X-Men: 10 Characters That Must Appear In The New Mutants Movie
A who’s who of the most important characters in the junior X-Men franchise...
Telling the story of the costumed adventures of the teenage students of Charles Xavier’s School For Gifted Youngsters, the New Mutants ongoing comics series was introduced in 1983, following the characters’ first appearance the year before.
The comic lasted until 1991, when the core group of characters (having grown to very early adulthood in the previous 100 issues) evolved into X-Force, a more pro-active paramilitary-style version of the same team, and the title was relaunched.
Since the movie rights for the X-family of comics characters belong with Fox, the rights to make a New Mutants film also lie with them: and from all accounts, a film is in the pre-production stages, as is an X-Force flick (which sounds like it’s intended to be a basic action flick, entirely separate from the New Mutants film).
If Marvel’s mutant question has always been a metaphor for difference, alienation and evolution - both personal and societal - then the original teenage X-Men, and later the New Mutants, got to explore that metaphor through the lens of adolescence, a time of flux when you’re growing, changing and still deciding what kind of person you’ll end up becoming.
More to the point, the New Mutants are a group of kids all around the same age that are closer than friends. They’re something that the Fox has failed to realise in the X-Men movies to date: a family. That makes the selection of the characters who’ll comprise the main cast of vital importance. Here’s how.
10. Karma
When you’re a teenager, age brings seniority: and Xi'an Coy Manh, codenamed ‘Karma’, is several years older than the rest of the New Mutants, already working full time as the legal guardian of and sole provider for her younger siblings when she’s given a job working for Charles Xavier as his PA. That’s how she finds herself in charge of the rest of the New Mutants - through her maturity and responsibility, and experience in looking after people younger than her.
Xi’an (pronounced ‘shah-n’) has her own kind of troubled past, as many mutants do before coming to Xavier’s school - but hers involves an evil twin brother, a father high up in the South Vietnamese army and pirates murdering her mother, so she’s ahead of the game there, too.

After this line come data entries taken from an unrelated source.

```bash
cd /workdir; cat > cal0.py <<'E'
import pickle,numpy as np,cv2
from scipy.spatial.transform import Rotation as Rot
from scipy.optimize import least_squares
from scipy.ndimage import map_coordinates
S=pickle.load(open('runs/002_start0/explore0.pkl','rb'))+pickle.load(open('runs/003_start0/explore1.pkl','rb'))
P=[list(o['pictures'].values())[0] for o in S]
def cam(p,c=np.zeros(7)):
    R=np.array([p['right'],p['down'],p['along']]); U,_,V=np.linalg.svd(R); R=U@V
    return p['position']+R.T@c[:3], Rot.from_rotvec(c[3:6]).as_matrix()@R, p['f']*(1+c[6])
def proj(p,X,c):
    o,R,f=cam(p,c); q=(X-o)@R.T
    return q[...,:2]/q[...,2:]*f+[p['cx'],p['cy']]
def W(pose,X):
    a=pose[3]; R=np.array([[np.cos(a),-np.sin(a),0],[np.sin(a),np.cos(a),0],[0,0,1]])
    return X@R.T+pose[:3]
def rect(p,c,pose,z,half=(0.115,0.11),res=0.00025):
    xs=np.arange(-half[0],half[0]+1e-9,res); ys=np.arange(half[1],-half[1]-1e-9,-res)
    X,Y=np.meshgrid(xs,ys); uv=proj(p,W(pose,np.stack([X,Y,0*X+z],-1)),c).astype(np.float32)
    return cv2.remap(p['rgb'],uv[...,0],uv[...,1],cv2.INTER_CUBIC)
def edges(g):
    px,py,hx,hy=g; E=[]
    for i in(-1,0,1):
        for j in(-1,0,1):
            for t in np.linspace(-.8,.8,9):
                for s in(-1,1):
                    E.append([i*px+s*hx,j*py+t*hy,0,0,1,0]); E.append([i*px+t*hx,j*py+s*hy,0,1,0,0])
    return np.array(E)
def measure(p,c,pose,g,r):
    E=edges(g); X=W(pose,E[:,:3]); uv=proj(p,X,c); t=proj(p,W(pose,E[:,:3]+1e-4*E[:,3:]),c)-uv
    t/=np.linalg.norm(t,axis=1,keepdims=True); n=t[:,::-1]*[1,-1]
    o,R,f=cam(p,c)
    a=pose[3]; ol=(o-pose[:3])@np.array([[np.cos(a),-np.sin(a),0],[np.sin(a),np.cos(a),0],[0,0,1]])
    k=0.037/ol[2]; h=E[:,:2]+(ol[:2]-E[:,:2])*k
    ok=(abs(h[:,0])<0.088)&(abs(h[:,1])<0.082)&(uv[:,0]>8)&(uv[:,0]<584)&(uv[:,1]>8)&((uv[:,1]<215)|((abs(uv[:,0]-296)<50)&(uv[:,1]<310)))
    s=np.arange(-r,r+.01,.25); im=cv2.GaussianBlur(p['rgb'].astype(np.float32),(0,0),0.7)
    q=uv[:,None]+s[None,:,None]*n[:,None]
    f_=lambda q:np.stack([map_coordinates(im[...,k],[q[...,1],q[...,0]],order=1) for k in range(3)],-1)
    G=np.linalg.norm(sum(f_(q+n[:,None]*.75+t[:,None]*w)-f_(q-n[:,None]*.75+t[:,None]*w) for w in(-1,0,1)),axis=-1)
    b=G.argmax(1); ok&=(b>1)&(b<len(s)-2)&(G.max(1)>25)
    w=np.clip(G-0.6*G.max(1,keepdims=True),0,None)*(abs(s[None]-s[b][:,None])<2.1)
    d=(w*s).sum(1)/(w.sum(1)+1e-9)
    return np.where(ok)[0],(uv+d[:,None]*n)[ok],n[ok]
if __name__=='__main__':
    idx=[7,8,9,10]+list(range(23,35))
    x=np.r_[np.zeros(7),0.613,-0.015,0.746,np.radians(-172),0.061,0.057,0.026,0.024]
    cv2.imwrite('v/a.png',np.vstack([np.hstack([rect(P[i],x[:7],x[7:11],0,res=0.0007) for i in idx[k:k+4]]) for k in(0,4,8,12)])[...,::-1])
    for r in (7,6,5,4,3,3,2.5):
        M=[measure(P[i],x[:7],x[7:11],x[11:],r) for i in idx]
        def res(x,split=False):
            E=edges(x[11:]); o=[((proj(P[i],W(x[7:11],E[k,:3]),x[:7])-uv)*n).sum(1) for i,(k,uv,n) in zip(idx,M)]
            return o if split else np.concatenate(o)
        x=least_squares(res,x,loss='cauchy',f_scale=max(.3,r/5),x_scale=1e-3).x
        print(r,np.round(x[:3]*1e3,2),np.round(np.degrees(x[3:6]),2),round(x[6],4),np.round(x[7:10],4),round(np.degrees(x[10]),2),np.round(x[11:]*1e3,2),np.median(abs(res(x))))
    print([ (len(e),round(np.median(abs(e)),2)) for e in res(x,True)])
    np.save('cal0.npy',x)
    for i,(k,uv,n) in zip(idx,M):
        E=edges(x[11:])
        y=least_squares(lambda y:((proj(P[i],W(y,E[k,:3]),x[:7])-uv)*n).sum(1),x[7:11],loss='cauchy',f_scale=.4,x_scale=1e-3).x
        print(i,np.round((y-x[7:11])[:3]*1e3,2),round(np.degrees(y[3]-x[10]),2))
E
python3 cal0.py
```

Her power involves possession of a subject or subjects: not just hypnotism or simple mind control, but total domination, to the extent that she can not only make them do stuff, but edit their memories and their perception of reality, perhaps even engage in radical personality alteration.
It’s an ability that can be set at a variety of levels, depending on the needs of the plot, and carries with it its own ethical considerations, driving character and creating its own form of conflict. Besides that, Karma is the original leader of the team, one of the lynchpins of the early New Mutants line-up, and required casting in any TV or film adaptation.